Das ist's also, das ist die Antwort auf die Frage, die ihn so lange bewegt hat. Jetzt weiß er, worum es geht. Jetzt kann er auf der gewonnenen Erkenntnis weiterbauen.

Noch ganz erfüllt von der neuen Idee eilt er aus dem Laboratorium in das Arbeitszimmer zurück, greift nach einem Bogen Papier und fängt an zu skizzieren. Die Form des Induktors entsteht auf der weißen Fläche. In wenigen Strichen wirft er sie hin. So genau kennt ja Werner Siemens den Magnetinduktor, diese seine vor zehn Jahren entstandene Schöpfung, daß er ihn zur Not auch im Dunkeln aufzeichnen könnte. Doch in einem weicht der Entwurf, der nun entsteht, von der hergebrachten Anordnung ab. Nicht permanente Stahlmagnete sind vorgesehen, sondern Elektromagnete, Kerne aus Weicheisen, die von Drahtspulen umgeben sind. Elektromagnete, in ihrer Wirkung viel stärker als die bisher gebräuchlichen Stahlmagnete, sollen den induzierenden Teil der kleinen Maschine bilden, die an diesem Junitag unter den Händen von Werner Siemens auf dem Papier entsteht.

Nun ist der letzte Strich getan, und prüfend beobachtet der Sinnende sein Werk. Er schließt die Augen und preßt die Hände vor die Stirn, während seine Gedanken unablässig weiterströmen . . . Im Geist sieht er die neue Maschine schon arbeiten, sieht Ströme in ihrem Anker entstehen, sieht diese den Magnetismus der Elektromagnete verstärken, sieht das gegenseitige Spiel im Wechsel weitergehen, bis – er öffnet die Augen und sieht, daß Dämmerung das Gemach erfüllt.

Der Abend ist hereingebrochen. Längst sind die Werkstätten geschlossen; heute ist nichts mehr zu unternehmen. Aber sehr bald, vielleicht schon morgen, wird er Auftrag geben, das Gebilde, das heute auf dem Papier entstand, in Stahl und Kupfer Wirklichkeit werden zu lassen. Den Meister Müller wird er damit betrauen. Das ist ein geschickter Mann, ein Künstler in seinem Fach, der schon manchen Apparat für ihn gebaut hat; der wird auch diese Aufgabe gut zu lösen wissen. –

Es kommt nicht so schnell zur Ausführung, wie Werner Siemens es sich an jenem Junitag vorgenommen hat.
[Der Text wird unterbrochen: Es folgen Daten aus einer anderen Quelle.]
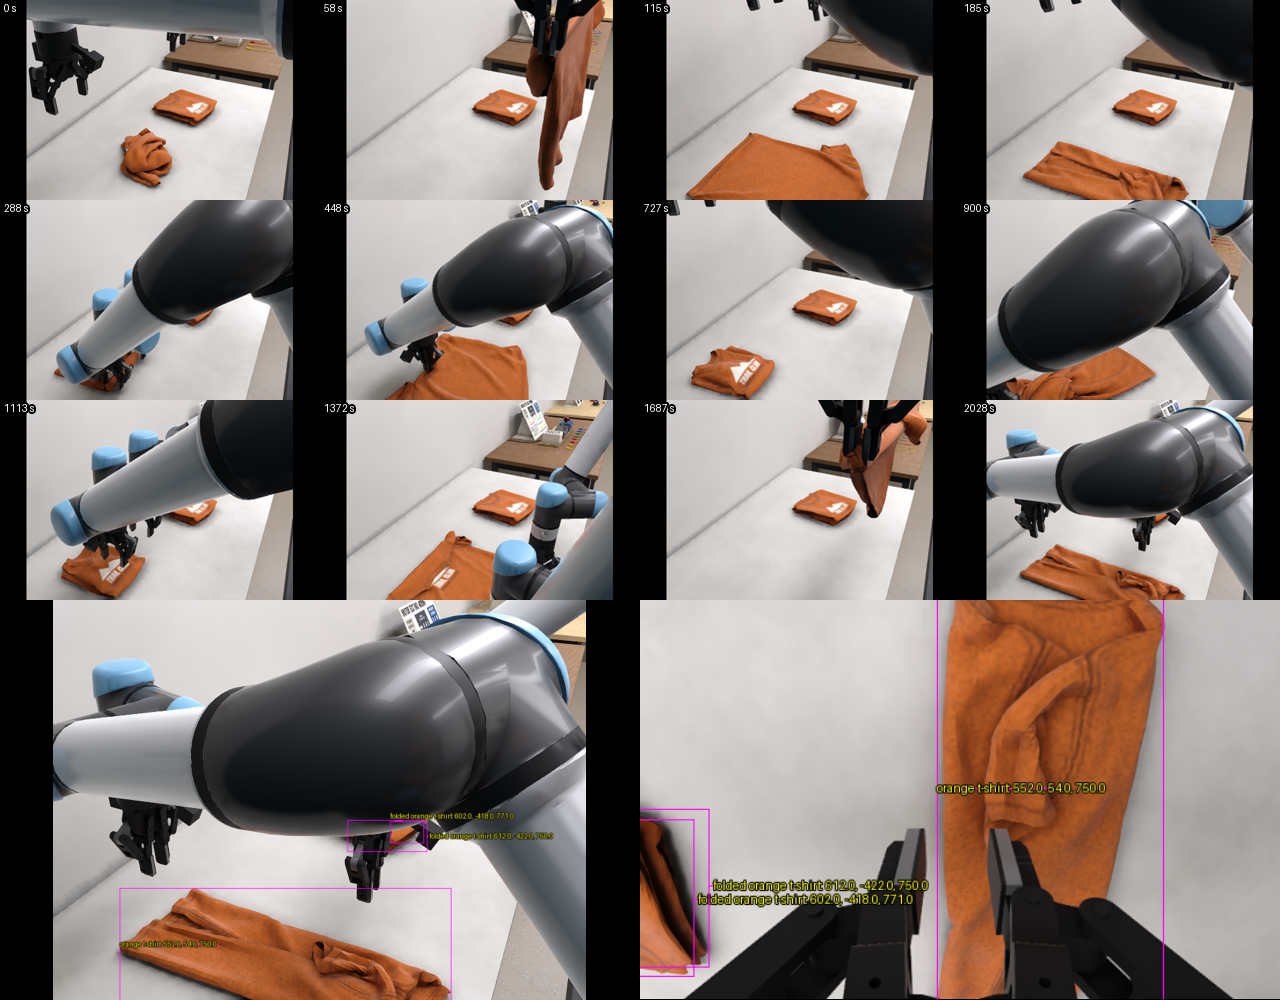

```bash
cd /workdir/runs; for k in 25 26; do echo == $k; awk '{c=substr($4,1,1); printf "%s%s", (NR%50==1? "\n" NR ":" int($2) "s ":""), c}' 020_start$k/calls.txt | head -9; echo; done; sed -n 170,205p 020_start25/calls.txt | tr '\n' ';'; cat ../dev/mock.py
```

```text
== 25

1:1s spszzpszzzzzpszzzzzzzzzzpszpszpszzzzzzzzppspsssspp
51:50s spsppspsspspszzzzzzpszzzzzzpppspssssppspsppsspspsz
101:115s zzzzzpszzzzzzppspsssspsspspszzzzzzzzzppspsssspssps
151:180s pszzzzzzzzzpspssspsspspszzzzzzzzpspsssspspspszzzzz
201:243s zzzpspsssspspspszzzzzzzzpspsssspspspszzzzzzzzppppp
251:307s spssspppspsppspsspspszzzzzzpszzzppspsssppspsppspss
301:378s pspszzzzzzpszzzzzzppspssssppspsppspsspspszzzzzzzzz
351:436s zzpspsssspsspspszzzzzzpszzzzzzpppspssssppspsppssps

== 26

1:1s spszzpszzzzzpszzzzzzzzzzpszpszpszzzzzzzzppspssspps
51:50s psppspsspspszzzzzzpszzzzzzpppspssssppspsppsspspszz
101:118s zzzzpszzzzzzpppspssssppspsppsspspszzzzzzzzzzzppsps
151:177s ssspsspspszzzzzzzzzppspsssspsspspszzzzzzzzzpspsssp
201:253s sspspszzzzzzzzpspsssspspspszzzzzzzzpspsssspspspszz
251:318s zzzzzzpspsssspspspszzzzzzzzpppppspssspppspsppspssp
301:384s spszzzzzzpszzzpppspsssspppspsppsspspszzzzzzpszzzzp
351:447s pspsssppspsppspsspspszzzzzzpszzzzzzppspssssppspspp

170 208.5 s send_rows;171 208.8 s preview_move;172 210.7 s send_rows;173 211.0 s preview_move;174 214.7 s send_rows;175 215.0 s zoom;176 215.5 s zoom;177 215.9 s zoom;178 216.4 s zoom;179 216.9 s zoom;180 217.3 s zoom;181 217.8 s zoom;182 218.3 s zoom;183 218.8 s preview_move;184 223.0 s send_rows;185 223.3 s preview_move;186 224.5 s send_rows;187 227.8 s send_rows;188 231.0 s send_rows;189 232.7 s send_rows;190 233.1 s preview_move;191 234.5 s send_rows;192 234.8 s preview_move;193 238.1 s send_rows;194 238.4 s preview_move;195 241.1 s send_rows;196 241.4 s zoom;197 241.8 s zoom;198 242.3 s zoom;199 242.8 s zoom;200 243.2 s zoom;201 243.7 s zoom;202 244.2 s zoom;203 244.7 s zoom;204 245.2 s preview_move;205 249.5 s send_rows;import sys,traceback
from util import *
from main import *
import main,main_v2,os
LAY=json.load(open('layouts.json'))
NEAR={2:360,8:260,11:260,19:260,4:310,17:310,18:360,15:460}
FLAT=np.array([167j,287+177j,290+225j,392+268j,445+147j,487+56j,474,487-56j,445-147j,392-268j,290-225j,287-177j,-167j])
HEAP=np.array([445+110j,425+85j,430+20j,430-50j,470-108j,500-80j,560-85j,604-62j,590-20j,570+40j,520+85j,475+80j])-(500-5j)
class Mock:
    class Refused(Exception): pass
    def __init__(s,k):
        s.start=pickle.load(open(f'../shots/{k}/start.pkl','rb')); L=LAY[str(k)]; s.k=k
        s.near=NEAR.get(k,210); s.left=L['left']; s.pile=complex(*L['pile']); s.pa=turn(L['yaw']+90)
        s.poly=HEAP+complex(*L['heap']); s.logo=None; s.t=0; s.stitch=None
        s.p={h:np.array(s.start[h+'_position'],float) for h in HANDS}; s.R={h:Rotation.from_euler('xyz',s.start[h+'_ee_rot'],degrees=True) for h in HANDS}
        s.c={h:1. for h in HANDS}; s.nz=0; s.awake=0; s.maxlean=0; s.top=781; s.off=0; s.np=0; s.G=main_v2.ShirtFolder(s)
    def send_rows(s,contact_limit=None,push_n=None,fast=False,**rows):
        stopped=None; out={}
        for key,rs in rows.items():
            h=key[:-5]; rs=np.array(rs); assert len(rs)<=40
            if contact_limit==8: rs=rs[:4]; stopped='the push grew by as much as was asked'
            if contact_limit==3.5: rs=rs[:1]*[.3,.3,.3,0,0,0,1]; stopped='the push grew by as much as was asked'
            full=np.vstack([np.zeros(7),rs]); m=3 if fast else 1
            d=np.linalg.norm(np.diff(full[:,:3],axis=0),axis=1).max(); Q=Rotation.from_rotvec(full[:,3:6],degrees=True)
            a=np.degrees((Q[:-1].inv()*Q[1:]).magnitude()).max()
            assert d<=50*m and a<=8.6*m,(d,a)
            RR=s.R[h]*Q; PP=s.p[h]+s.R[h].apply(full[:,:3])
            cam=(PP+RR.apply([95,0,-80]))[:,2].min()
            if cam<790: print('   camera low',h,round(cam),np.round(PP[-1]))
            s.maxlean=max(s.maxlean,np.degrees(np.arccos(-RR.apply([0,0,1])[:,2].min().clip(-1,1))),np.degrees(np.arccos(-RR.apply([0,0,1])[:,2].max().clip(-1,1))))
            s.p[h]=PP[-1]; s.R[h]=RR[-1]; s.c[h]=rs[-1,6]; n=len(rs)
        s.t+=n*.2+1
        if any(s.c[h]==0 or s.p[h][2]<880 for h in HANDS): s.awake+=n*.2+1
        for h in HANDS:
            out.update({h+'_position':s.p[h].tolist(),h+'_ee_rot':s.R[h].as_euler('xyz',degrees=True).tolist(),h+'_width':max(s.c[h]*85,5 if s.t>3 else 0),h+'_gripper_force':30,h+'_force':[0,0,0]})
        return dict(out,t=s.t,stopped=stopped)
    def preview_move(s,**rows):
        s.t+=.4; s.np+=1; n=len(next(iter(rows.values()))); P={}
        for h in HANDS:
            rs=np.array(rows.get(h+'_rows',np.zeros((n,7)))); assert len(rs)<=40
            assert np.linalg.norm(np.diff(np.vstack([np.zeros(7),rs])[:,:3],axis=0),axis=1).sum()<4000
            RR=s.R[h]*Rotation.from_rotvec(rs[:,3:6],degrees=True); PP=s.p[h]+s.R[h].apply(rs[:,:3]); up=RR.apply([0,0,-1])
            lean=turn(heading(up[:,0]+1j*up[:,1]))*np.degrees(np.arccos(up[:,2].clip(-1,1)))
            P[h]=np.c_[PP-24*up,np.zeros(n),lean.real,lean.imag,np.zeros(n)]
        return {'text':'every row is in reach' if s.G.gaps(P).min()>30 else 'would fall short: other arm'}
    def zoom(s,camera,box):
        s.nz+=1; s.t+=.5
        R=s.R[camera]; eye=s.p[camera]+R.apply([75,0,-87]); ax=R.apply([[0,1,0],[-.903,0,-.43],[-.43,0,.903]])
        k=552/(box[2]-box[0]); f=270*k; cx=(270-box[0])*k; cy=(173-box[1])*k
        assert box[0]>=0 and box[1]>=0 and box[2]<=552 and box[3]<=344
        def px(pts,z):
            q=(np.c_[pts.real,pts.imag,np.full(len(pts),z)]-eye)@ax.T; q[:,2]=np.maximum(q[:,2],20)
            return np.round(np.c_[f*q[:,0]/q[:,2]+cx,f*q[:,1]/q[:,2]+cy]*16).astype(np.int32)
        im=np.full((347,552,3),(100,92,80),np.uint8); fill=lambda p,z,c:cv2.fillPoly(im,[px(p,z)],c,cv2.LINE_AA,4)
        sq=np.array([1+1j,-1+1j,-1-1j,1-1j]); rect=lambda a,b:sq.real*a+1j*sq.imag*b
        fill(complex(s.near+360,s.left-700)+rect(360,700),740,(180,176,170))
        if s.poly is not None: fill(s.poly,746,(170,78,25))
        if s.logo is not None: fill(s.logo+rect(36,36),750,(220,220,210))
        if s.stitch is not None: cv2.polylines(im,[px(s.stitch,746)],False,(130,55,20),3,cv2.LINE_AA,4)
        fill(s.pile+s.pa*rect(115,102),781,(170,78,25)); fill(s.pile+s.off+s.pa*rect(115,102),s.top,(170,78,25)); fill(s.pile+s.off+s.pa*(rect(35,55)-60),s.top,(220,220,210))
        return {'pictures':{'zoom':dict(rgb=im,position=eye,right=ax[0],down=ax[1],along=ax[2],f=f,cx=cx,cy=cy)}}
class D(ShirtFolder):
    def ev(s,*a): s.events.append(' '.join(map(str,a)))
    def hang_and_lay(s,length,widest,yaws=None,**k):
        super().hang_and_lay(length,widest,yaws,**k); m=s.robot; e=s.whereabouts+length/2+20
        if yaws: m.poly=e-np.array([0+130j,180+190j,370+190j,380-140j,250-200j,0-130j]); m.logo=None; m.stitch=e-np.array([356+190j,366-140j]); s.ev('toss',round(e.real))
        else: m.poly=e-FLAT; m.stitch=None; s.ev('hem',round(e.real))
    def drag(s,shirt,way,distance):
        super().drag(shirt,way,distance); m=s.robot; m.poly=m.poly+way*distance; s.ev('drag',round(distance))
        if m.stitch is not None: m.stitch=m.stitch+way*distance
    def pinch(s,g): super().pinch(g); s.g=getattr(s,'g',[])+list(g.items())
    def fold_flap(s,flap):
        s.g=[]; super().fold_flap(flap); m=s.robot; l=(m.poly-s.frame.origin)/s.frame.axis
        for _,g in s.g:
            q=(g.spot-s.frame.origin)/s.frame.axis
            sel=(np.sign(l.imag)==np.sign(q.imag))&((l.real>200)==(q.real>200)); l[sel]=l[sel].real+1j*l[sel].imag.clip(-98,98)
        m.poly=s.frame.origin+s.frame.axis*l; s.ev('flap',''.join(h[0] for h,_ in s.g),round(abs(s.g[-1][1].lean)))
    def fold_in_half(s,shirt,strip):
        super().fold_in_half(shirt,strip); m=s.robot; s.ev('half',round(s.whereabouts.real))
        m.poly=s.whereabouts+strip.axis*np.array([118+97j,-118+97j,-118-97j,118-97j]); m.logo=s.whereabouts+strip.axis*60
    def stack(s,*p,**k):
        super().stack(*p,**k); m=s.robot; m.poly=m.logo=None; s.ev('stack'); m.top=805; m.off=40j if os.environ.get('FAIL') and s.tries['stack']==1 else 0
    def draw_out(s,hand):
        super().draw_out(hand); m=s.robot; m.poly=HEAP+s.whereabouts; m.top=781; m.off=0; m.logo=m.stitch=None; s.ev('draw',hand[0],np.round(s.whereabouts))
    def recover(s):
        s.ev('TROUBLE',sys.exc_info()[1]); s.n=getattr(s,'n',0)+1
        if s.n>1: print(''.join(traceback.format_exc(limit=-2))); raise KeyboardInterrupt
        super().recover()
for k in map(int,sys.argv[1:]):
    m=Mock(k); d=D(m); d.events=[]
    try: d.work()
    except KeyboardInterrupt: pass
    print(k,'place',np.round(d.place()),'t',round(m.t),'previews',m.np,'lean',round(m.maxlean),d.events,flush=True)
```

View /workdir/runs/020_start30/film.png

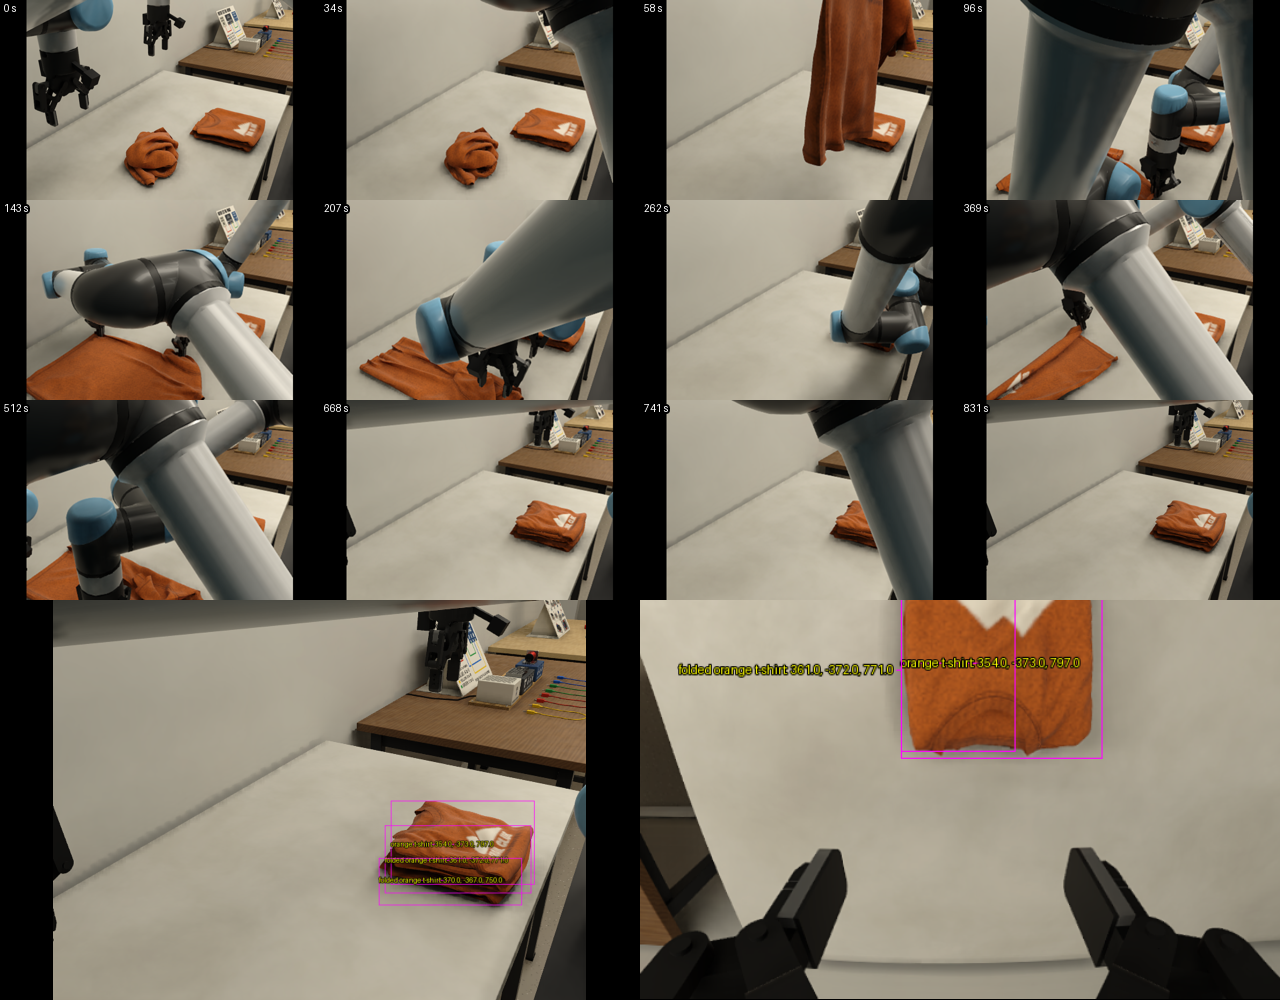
Schon am Abend des 3. Juli ticken Telegraphenapparate, die fast alle aus der Markgrafenstraße in Berlin stammen, in den Postämtern zu London und Paris, zu Rom und zu Petersburg und geben Kunde von dem preußischen Sieg bei Königgrätz. Eine alte Welt ist an diesem historischen Tage zusammengebrochen. Wird es gelingen, die notwendige Neuordnung ohne weitere kriegerische Auseinandersetzungen zu erreichen, oder werden noch andere Länder in den Konflikt hineingezogen werden? Die Haltung des französischen Kaisers ist mehr als verdächtig. Wie werden sich England und Rußland, in denen die Telegraphenbauanstalt von Siemens u. Halske so große Interessen hat, zu der neuen Lage stellen? Das sind für die Firma lebenswichtige Fragen, die Werner Siemens in den nächsten Wochen ganz in Anspruch nehmen. Alle Erfinderpläne müssen dagegen zurücktreten, und einige Wochen vergehen noch, bevor er sich wieder jenem Problem zuwenden kann, dessen theoretische Lösung er in den Junitagen fand.